We are now ready to integrate this in \(s_m\). Recall that we need to integrate \(s_m'=e^{-2\pi i\beta _m'}\) from 1 to \(s_m=e^{-2\pi i\beta _m}\), which means that we let \(\beta _m'\) go from 0 to \(-\frac{\log s_m}{2\pi i}\), and at the same time \(\beta _{m-1}'\) go from \(\hat{\beta }_{m-1}:=-\frac{\log s_{m-1}}{2\pi i}\) to \(\beta _{m-1}=\frac{\log s_{m}}{2\pi i}-\frac{\log s_{m-1}}{2\pi i}\). We then obtain, using (4.19) and (5.18), and writing \(\vec {s}_0:=(s_1,\ldots , s_{m-1},1)\),

$$\begin{aligned} \log \frac{F(r\vec {\tau };\vec {s})}{F(r\vec {\tau };\vec {s}_0)}= & {} -2\pi i\beta _m\mu (r\tau _m)-\beta _m^2\log (8|\tau _{m}|^{3/2}r^{3/2})\nonumber \\&-\,(\beta _{m-1}^2 - \hat{\beta }_{m-1}^2) \log (8|\tau _{m-1}|^{3/2}r^{3/2})\nonumber \\&+\,\log G(1+\beta _m)G(1-\beta _m)+\log \frac{G(1+\beta _{m-1}) G(1-\beta _{m-1})}{G(1+\hat{\beta }_{m-1})G(1-\hat{\beta }_{m-1})} \nonumber \\&-\,2\sum _{j=1}^{m-2}\beta _{j}\beta _{m}\left( \log (\widetilde{T}_{m,j}) -\log (\widetilde{T}_{m-1,j})\right) \nonumber \\&-\,2 \beta _m \beta _{m-1} \log (\widetilde{T}_{m-1,m}) +{\mathcal {O}}\Big ( \frac{\log r}{r^{3/2}}\Big ) \end{aligned}$$
(6.8)

as \(r\rightarrow +\infty \), where \(\mu (x)\) is as in Theorem 1.1.
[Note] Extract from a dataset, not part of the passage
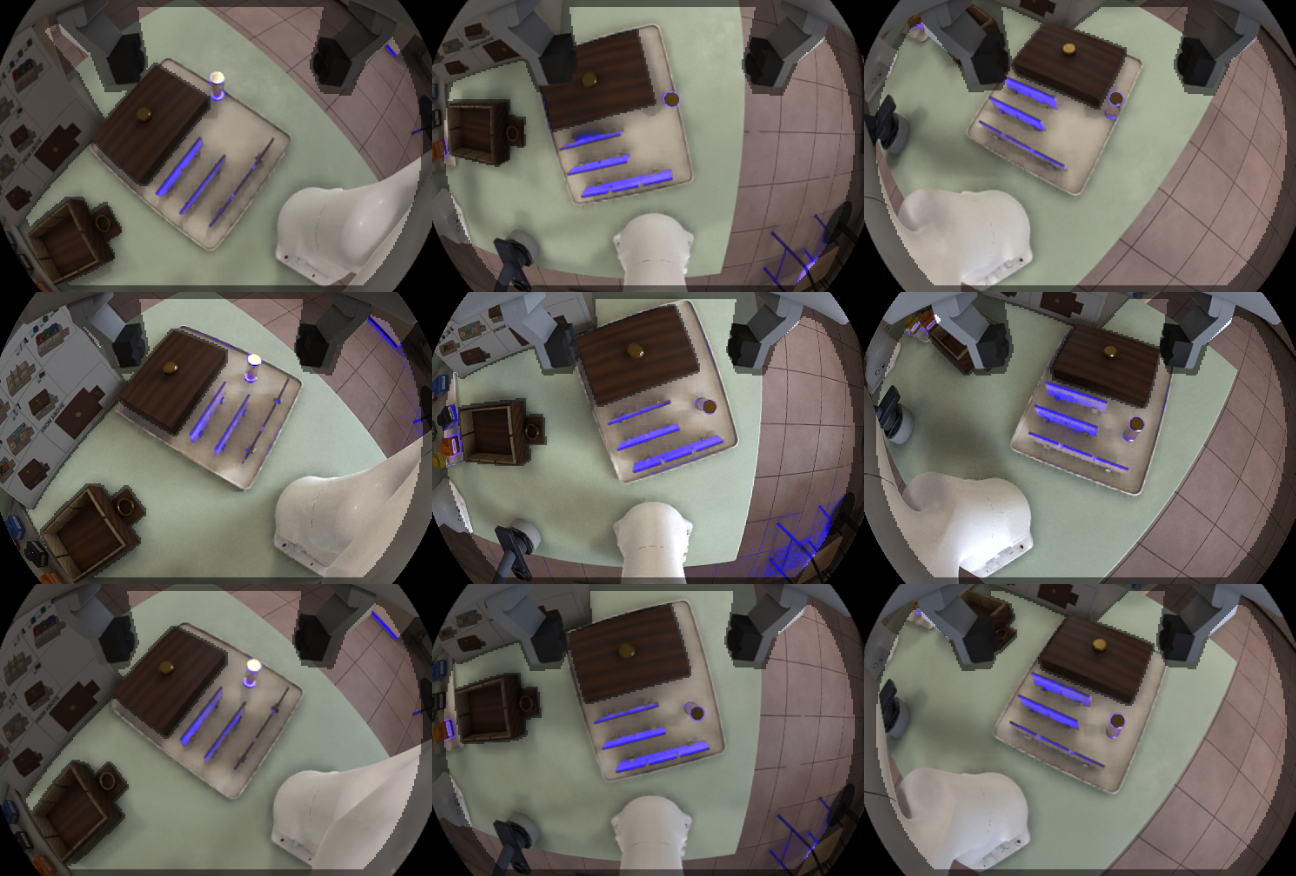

We can now conclude the proof of Theorem 1.1 by induction on m. For \(m=1\), we have (1.5). Assuming that the result (1.11) holds for \(m-1\) singularities, we know the asymptotics for \(F(r\vec {\tau };\vec {s}_0)=E(r\tau _1,\ldots , r\tau _{m-1};\beta _1,\ldots ,\beta _{m-2}, \hat{\beta }_{m-1})\). Substituting these asymptotics in (6.8) and using (5.19), we obtain

$$\begin{aligned} \log F(r\vec {\tau };\vec {s})=C_1r^{3/2}+C_2\log r + C_3, \qquad r\rightarrow +\infty , \end{aligned}$$

with

$$\begin{aligned}&C_1=-2\pi i \sum _{j=1}^m \beta _{j}\mu (\tau _j), \quad C_2=-\frac{3}{2}\sum _{j=1}^m\beta _j^2,\\&C_3=\sum _{j=1}^m\log G(1+\beta _j)G(1-\beta _j) -\frac{3}{2}\sum _{j=1}^m\beta _j^2\log (4|\tau _j|) -2\sum _{1\le k<j\le m}\beta _{j}\beta _{k}\log \widetilde{T}_{j,k}. \end{aligned}$$

From this expansion, it is straightforward to derive (1.11). The expansion (1.9) follows from (1.5) after another straightforward calculation. This concludes the proof of Theorem 1.1.